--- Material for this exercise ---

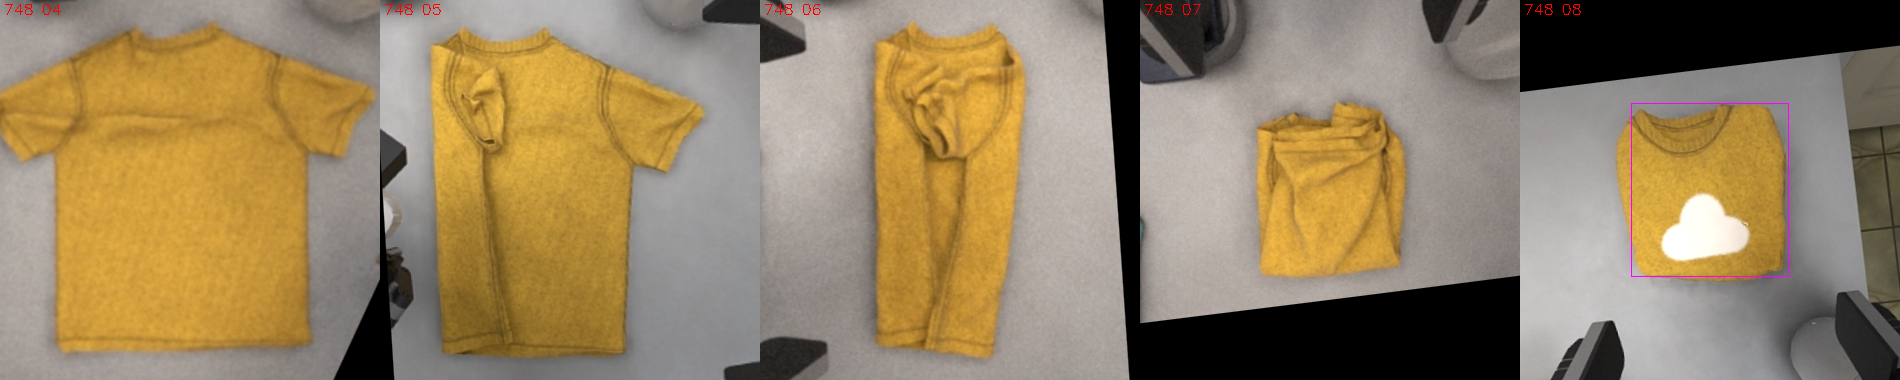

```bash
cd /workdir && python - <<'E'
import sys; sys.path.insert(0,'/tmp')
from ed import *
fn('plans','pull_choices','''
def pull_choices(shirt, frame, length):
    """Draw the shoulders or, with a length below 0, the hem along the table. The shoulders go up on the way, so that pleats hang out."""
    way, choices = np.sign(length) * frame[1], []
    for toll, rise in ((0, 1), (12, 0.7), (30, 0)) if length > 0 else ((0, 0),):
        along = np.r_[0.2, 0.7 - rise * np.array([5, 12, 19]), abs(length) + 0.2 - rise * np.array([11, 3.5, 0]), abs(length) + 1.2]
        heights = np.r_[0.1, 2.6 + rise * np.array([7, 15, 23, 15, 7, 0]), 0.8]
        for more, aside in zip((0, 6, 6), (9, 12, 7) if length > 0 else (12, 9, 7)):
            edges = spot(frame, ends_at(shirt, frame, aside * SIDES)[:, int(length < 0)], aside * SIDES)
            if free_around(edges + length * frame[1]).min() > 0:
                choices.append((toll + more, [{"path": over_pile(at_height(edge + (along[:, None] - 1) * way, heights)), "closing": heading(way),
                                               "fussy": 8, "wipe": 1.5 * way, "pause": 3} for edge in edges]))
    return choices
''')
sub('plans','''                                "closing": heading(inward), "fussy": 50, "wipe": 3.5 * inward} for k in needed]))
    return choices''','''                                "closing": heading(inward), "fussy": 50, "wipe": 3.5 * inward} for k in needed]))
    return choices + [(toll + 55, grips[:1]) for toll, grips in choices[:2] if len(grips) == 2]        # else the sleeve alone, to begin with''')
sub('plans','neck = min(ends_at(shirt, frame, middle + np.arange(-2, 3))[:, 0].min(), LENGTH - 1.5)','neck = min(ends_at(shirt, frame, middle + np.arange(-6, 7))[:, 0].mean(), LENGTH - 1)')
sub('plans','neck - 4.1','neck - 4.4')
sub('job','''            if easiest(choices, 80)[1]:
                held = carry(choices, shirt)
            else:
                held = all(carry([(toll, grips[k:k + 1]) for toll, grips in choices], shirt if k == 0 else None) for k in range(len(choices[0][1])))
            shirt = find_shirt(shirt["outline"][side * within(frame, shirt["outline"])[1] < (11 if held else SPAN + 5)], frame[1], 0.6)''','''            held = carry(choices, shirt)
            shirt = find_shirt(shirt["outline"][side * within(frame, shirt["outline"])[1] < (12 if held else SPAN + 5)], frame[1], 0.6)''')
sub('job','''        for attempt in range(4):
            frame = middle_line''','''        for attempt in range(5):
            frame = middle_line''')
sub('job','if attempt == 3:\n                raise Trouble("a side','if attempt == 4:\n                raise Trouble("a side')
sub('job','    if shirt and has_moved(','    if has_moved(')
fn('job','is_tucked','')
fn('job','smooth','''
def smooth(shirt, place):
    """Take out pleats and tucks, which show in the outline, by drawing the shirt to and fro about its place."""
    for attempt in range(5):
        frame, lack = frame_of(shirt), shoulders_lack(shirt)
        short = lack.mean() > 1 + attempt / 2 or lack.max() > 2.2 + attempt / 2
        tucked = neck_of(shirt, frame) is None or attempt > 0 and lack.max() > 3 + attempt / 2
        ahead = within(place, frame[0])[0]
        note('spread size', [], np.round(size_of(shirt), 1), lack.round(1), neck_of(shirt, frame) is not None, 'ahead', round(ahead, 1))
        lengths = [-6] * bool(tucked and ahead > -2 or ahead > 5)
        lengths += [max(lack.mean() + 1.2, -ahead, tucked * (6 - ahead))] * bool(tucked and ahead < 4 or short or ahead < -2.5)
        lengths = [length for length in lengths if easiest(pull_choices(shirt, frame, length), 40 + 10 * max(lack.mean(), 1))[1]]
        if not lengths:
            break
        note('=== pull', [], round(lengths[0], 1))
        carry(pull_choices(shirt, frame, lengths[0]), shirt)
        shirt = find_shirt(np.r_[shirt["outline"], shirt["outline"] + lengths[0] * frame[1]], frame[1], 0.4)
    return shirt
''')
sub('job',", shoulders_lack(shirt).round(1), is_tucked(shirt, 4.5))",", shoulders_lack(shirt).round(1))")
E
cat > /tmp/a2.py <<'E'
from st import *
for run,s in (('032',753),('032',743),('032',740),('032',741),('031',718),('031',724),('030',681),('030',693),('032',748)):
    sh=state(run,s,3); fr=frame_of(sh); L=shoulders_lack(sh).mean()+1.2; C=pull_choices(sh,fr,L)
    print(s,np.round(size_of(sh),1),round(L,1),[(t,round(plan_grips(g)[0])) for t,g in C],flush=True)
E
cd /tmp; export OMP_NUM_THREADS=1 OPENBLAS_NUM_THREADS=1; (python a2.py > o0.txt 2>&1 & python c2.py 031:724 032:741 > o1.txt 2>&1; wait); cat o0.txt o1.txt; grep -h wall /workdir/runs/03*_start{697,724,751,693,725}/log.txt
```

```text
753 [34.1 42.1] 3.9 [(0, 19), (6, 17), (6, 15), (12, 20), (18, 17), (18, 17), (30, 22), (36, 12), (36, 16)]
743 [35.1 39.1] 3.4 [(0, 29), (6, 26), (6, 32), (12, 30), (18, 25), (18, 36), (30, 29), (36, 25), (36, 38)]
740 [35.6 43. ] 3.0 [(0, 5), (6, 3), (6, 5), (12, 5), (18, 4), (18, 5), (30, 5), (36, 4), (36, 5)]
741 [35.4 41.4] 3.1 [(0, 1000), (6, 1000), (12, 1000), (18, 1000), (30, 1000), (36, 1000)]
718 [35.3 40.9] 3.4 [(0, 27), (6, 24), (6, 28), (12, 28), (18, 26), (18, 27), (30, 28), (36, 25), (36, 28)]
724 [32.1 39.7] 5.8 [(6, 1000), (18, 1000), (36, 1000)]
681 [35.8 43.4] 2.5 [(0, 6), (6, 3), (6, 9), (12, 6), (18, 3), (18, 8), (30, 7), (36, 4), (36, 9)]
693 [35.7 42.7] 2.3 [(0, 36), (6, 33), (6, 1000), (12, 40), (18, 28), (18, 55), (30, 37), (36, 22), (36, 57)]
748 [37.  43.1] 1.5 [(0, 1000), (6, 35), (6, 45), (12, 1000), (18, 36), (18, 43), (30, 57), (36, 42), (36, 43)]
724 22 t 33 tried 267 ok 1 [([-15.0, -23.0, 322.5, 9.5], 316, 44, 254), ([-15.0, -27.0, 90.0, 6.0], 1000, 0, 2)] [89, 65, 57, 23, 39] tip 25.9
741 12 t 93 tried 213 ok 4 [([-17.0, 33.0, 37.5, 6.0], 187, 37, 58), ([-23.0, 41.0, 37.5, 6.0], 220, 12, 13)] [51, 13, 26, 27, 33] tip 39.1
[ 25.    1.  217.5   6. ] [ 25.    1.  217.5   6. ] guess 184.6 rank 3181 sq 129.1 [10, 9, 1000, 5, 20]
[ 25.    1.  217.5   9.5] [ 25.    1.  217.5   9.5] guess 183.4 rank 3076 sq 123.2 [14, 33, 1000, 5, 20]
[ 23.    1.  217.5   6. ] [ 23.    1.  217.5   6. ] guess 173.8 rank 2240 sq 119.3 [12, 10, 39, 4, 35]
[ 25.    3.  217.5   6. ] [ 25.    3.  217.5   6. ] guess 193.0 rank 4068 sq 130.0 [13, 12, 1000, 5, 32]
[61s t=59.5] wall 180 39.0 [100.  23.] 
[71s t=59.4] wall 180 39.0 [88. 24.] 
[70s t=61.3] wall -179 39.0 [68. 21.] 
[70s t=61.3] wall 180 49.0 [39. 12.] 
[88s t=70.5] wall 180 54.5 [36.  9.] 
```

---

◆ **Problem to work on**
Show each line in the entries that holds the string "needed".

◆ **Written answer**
sub('plans','''                                "closing": heading(inward), "fussy": 50, "wipe": 3.5 * inward} for k in needed]))
    return choices''','''                                "closing": heading(inward), "fussy": 50, "wipe": 3.5 * inward} for k in needed]))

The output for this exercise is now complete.